Rethinking assessment in education:

The case for change

By Bill Lucas

"Our young people require all of us working in education to establish greater clarity about the uses of assessment in education, linked to a greater understanding of the science of assessment"

Author – Bill Lucas

About the PAPER.

The author argues that in our current approaches to assessment we are ‘using the wrong kinds of nets’, especially if we are wanting to ‘catch’ young people’s strengths. He discusses issues with the content of school curricula; models of a more global curriculum and lifelong learning; the roles of skills and competencies in learning; and related problems with educational assessment. He revisits the purposes of assessment, explores promising practices from around the world and provides examples of both visible progress and emerging new directions in assessment. He concludes that we need urgently to develop and implement more nuanced, strengths-based, multimodal descriptions of what young people achieve.

About the author.

Bill Lucas
Bill Lucas is Professor of Learning and Director of the Centre for Real-World Learning at the University of Winchester in the UK. Bill is a co-founder of Rethinking Assessment, a coalition of education leaders, employers, researchers and policy makers looking to reform assessment in England.

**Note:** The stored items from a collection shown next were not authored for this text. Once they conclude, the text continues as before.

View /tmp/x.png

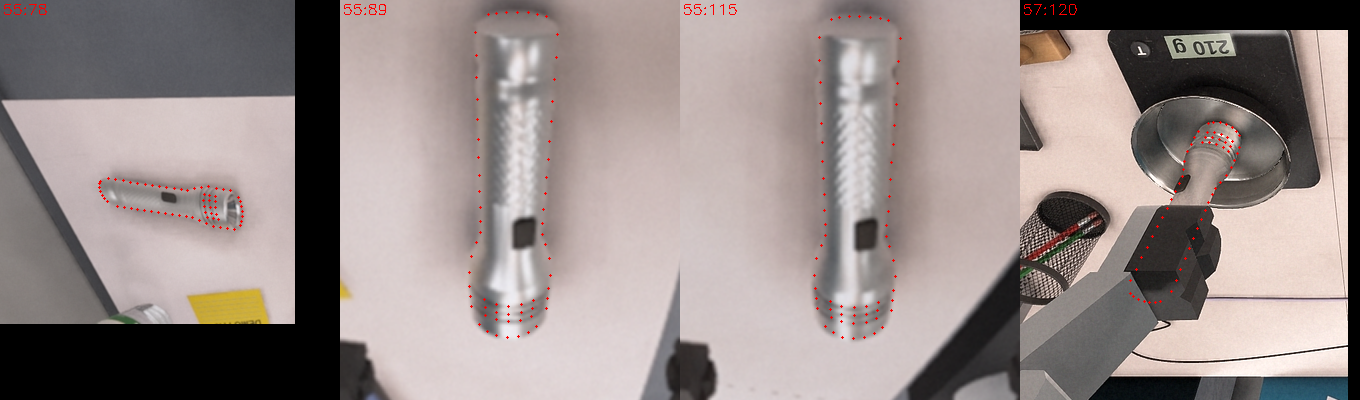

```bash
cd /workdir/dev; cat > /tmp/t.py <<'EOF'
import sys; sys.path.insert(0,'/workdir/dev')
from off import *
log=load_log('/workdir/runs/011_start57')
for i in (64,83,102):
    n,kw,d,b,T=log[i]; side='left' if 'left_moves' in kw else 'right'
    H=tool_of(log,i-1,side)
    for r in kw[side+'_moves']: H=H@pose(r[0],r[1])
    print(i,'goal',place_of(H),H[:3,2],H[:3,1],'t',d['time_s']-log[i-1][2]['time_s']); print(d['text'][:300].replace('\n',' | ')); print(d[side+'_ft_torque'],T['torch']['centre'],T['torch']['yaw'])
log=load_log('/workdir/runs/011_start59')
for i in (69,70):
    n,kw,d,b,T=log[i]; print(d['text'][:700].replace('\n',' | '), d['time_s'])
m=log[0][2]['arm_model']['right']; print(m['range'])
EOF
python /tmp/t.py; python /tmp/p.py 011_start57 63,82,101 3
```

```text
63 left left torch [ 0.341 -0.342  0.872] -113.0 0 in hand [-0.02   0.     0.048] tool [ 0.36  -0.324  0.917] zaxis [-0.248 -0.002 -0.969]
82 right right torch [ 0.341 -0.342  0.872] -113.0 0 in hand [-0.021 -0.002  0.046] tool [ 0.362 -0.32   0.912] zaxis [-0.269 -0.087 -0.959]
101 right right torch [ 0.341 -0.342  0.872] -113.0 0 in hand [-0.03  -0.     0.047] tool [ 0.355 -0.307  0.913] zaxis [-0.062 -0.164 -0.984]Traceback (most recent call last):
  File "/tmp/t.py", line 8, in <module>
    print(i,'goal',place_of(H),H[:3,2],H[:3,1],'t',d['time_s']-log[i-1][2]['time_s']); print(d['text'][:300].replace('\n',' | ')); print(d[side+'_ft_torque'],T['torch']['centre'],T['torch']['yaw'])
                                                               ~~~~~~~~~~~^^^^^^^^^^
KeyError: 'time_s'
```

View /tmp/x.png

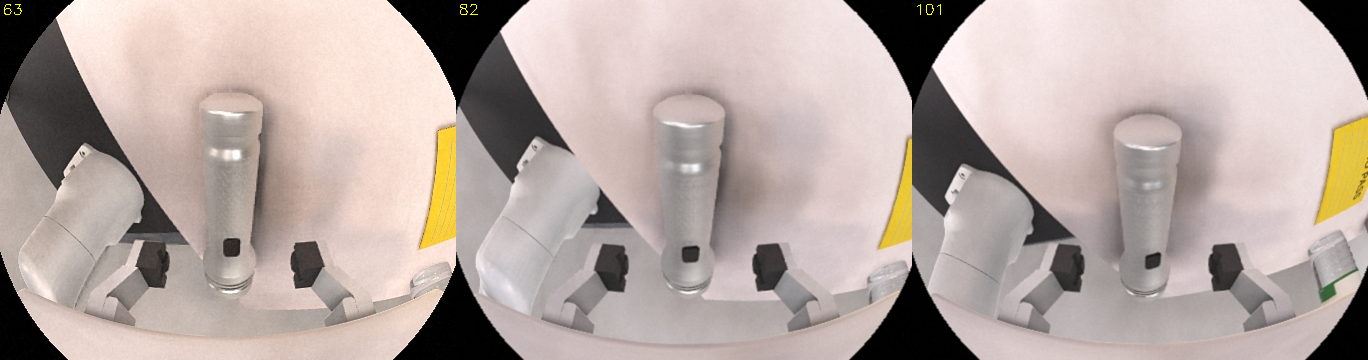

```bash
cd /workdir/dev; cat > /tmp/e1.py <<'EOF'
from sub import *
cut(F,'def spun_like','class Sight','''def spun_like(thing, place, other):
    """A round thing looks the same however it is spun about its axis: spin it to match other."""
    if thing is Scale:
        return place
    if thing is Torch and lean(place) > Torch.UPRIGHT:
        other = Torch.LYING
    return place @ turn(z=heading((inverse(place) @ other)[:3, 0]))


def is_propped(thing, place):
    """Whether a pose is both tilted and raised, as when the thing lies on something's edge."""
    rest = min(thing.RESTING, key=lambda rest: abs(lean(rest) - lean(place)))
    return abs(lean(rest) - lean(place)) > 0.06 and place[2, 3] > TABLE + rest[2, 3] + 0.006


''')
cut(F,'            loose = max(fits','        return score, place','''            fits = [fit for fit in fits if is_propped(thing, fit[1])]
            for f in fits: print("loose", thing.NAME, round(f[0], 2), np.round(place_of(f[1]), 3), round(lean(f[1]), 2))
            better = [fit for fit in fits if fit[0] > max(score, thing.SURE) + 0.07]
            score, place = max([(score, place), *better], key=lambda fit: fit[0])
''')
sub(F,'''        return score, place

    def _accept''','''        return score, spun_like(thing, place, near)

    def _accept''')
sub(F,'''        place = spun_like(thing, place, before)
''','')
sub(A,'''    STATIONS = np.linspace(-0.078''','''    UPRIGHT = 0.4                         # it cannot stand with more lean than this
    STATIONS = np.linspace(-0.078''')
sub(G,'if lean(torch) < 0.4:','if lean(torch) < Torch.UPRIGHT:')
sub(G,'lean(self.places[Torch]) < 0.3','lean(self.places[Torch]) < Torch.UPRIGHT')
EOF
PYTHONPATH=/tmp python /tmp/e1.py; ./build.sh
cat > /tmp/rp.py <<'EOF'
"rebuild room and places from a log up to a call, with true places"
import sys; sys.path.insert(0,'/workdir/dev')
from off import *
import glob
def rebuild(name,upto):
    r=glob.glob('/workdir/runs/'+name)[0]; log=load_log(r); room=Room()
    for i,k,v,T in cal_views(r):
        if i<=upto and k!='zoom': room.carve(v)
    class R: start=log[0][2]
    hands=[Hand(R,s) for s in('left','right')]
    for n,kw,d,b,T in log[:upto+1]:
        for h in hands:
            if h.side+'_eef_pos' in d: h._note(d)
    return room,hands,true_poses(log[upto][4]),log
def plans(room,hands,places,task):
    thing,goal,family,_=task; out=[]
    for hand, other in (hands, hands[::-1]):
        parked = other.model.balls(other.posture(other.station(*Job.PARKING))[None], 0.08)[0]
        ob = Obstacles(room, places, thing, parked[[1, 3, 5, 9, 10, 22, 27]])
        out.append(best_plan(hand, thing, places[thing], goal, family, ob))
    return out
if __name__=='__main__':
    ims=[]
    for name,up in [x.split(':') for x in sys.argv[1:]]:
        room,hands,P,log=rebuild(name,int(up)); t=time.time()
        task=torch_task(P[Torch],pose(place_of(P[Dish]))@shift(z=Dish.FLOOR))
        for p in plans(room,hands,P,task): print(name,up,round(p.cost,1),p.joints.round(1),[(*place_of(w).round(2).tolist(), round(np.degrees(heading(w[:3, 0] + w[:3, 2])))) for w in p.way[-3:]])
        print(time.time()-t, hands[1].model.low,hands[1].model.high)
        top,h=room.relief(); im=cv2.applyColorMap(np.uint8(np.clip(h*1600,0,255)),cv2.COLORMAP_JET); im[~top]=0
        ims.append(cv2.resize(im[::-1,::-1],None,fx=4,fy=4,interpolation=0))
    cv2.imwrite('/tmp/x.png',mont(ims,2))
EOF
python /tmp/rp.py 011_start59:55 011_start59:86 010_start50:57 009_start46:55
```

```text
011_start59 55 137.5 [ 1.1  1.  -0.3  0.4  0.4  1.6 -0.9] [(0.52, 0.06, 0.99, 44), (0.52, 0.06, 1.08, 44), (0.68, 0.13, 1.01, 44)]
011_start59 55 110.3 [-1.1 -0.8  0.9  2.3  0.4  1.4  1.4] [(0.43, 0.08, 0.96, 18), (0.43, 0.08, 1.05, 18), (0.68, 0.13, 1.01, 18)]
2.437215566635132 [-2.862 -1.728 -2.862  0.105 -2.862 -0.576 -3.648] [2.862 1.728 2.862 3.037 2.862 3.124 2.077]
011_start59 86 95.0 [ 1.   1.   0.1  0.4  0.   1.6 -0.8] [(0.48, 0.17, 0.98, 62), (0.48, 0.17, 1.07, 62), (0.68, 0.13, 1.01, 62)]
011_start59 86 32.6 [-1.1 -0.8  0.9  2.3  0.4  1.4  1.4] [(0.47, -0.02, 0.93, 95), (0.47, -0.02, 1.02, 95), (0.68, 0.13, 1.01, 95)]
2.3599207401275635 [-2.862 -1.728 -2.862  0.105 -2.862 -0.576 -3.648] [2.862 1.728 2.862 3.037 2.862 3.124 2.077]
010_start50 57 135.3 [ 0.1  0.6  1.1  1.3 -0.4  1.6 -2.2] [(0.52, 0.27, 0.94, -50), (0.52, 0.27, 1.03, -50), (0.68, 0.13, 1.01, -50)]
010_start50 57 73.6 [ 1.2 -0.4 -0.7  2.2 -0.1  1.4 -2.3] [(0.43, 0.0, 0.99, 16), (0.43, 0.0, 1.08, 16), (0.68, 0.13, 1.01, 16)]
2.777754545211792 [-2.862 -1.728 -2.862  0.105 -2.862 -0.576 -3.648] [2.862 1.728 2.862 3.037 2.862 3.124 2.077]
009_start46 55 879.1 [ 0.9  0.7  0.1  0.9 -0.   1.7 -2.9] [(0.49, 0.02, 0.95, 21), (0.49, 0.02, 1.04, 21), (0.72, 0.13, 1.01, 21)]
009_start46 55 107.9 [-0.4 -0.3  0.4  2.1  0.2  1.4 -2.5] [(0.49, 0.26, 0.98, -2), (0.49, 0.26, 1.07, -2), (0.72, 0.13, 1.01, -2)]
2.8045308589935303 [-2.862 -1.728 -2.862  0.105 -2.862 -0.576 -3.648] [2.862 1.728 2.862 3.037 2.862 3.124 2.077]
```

In 2017 Bill was appointed to chair the strategic advisory group for the PISA 2021 test of Creative Thinking, which draws on the five-dimensional model for creativity that he developed with colleagues in Winchester. In 2019 the OECD published the results of a four-year, eleven-country study into the teaching and assessing of creativity, also stimulated by Bill’s research. In the same year Bill co-authored the Durham Commission on Creativity and Education’s first report.

Bill advises the Victorian Curriculum and Assessment Authority in Australia on the assessment of critical and creative thinking, and has worked extensively across Australia over the past eight years with a focus on critical and creative thinking. In 2018 his report for the Mitchell Institute, Capable Country: Cultivating Capabilities in Australian Education, suggested a route map for Australia to make the general capabilities a reality in all states.

Bill is a prolific writer and has authored more than eighty books and many research reports. His latest books, written with Ellen Spencer, are Zest for Learning: Developing Curious Learners who Relish Real-World Challenges and Teaching Creative Thinking: Developing Learners who Can Generate Ideas and Think Critically. His acclaimed critique in 2015 of the education system in England, Educating Ruby: What Our Children Really Need to Learn, written with Guy Claxton, asks challenging questions about the future direction of schools.